It really all depends on what you're talking about. There are several kinds of love. My preferred models are the
seven love styles and
triangle of love. If you're talking about love that is primarily driven by
passion(see,
Eros,
Ludos, and "love at first sight"), then, no you don't need to know them well. For love driven by
intimacy (See
Strogma), then, definitionally, you do. While it is possible to have a love primarily driven by
commitment (see
Pragma). Relationships driven by
mania tend to be very toxic to those involved, as that relationship maintenance involves a ton of cognitive dissonance. Western societal expectations dictates that love involve at least passion or intimacy, but
mania tends to lack these. So the partners struggle with believing they must feel these emotions, but don't actually.

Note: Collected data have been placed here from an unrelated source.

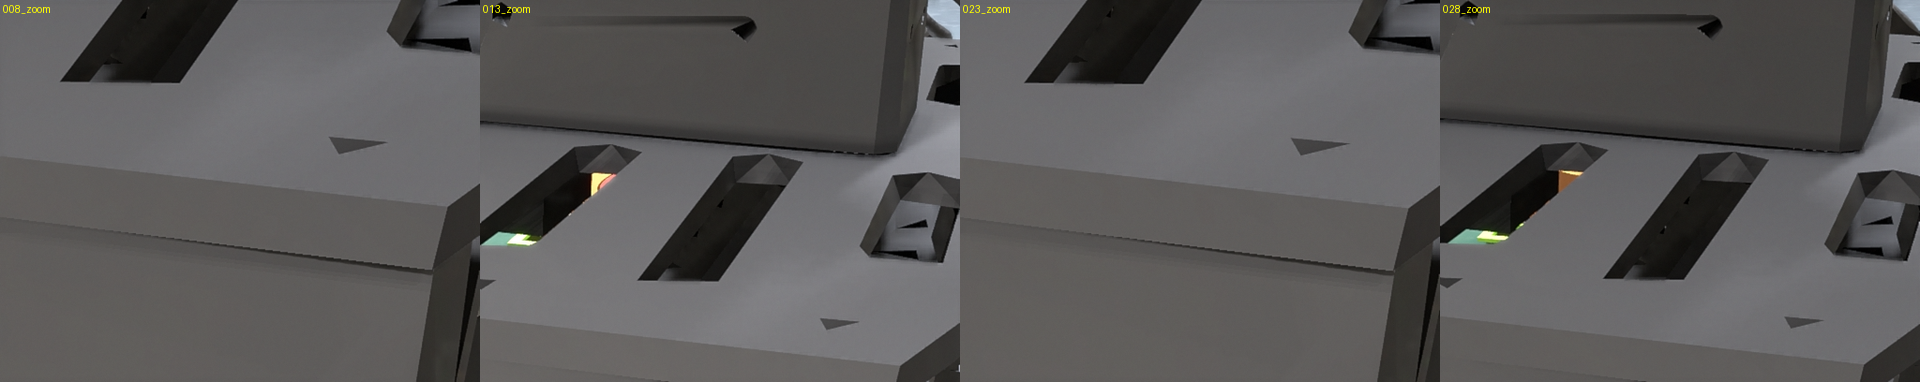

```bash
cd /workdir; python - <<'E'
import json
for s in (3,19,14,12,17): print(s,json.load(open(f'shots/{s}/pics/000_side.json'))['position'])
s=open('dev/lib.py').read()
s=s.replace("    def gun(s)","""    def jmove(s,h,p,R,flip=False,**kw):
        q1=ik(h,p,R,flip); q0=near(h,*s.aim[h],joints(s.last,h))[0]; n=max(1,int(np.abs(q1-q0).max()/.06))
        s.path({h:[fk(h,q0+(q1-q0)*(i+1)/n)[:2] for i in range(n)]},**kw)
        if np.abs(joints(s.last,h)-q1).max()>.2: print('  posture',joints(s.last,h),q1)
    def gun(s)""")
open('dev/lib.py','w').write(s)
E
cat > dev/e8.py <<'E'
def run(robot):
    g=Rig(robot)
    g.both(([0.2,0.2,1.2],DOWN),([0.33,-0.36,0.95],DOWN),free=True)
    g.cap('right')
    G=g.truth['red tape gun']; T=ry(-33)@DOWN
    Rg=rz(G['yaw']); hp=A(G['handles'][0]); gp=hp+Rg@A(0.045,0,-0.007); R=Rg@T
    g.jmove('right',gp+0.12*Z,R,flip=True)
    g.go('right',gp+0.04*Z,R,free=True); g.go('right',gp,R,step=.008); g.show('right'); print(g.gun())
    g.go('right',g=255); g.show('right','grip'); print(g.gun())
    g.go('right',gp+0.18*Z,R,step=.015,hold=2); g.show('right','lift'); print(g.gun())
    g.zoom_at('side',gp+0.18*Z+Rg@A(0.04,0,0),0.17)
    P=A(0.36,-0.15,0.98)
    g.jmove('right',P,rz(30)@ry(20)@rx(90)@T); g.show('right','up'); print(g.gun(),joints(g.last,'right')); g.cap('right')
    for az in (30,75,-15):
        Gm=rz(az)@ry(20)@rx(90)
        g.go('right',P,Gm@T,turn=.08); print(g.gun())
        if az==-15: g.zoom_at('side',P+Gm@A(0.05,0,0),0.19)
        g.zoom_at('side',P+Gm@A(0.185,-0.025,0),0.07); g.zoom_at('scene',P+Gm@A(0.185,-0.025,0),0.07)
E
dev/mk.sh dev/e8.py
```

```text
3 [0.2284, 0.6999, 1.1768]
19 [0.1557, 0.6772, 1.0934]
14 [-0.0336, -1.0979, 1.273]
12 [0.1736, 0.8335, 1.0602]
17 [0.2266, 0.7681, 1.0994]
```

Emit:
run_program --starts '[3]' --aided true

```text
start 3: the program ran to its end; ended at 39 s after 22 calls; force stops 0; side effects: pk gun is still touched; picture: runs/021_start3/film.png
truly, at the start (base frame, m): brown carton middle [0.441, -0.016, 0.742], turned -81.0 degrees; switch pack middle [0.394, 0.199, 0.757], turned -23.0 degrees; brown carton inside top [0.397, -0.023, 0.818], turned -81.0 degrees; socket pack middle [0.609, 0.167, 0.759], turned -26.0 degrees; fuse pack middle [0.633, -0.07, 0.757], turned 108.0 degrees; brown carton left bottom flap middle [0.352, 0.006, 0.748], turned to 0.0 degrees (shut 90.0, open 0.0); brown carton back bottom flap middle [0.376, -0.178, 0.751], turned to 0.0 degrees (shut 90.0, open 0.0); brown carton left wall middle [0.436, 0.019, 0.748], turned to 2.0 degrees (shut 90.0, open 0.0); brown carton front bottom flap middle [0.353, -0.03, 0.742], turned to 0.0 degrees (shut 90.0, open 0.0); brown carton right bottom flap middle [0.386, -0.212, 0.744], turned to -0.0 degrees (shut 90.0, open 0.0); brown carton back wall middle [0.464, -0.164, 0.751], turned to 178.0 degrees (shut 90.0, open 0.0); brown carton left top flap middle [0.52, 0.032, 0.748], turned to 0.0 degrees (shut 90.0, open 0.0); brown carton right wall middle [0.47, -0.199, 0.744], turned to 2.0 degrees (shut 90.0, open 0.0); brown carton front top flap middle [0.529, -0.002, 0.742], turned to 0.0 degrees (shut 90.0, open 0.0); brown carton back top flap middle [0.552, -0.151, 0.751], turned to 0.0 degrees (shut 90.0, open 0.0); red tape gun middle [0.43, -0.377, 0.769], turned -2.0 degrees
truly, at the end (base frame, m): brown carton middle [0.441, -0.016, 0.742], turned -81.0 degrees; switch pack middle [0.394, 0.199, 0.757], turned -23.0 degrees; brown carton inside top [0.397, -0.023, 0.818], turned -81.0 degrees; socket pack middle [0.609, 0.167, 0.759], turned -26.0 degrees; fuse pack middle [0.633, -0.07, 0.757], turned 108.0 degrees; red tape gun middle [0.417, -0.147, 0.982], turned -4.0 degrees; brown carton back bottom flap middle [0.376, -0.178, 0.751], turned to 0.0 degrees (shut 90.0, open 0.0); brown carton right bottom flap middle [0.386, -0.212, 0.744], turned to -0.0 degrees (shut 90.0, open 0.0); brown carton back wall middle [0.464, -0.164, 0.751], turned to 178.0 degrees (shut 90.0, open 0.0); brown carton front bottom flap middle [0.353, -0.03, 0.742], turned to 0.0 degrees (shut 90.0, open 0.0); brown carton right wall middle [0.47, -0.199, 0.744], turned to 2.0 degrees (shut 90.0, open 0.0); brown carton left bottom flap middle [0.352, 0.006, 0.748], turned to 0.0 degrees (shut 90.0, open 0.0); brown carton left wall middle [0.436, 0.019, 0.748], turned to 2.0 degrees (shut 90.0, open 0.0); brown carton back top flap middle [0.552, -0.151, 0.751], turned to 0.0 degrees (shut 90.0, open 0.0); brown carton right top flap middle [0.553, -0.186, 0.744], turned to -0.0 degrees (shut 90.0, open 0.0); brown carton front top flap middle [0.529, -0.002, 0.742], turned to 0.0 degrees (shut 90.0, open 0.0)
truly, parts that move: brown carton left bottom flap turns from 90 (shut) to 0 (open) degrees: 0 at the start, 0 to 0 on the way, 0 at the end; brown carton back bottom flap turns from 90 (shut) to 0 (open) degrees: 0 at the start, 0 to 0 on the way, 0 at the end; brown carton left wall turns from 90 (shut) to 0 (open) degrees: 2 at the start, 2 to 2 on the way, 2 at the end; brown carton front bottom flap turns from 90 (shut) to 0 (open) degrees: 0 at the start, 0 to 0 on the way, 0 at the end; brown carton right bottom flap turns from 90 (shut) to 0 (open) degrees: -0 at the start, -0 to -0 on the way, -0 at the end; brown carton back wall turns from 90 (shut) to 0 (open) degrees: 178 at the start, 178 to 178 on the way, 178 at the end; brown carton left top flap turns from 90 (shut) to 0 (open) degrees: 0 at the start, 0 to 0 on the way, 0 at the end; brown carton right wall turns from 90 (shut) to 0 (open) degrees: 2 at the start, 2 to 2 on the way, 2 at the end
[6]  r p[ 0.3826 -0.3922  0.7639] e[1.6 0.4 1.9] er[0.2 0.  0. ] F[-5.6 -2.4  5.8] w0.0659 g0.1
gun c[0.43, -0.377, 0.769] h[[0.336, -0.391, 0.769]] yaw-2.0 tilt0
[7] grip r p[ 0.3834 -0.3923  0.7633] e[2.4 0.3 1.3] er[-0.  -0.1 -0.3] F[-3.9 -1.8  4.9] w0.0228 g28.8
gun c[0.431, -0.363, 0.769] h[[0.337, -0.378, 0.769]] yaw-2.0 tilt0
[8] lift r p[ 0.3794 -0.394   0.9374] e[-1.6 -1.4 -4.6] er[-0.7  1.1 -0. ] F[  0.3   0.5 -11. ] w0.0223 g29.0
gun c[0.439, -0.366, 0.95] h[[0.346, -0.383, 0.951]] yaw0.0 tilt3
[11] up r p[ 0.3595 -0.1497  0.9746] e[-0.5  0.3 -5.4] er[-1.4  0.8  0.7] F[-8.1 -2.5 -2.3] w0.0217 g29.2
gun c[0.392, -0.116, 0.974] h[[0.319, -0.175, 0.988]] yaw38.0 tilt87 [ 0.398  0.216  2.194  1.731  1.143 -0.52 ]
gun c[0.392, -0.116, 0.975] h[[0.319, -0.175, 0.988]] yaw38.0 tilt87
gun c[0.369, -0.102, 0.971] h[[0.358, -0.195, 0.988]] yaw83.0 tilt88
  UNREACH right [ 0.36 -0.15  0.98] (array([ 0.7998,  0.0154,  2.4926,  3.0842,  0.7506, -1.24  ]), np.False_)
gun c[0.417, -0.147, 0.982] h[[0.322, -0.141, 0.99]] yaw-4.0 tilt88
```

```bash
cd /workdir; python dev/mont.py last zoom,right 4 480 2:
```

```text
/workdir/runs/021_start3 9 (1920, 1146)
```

The important part to remember here is that it is easy for one type of love to shift into another, and that over the course of possible relationships the type of love and relationship will change. The prototypical relationship in America (at least, I think this generalizes to most of Europe, and I'm not sure about beyond that) starts with
Eros/love at first sight, then shifts into
Romantic love. Then, in healthy relationships that expect to "last forever," This shifts
Compassionate love (where the sex dies, but the love lives on) and
Consummate love (where the sex doesn't die), and will continue to shift between these two. In "doomed" relationships, the
Romantic love can become
Manic,
Fatuous or
Empty love.
So, basically, you don't need to intimately know someone before love and/or commitment can begin, but you do need to get to know them for the relationship to continue and be healthy.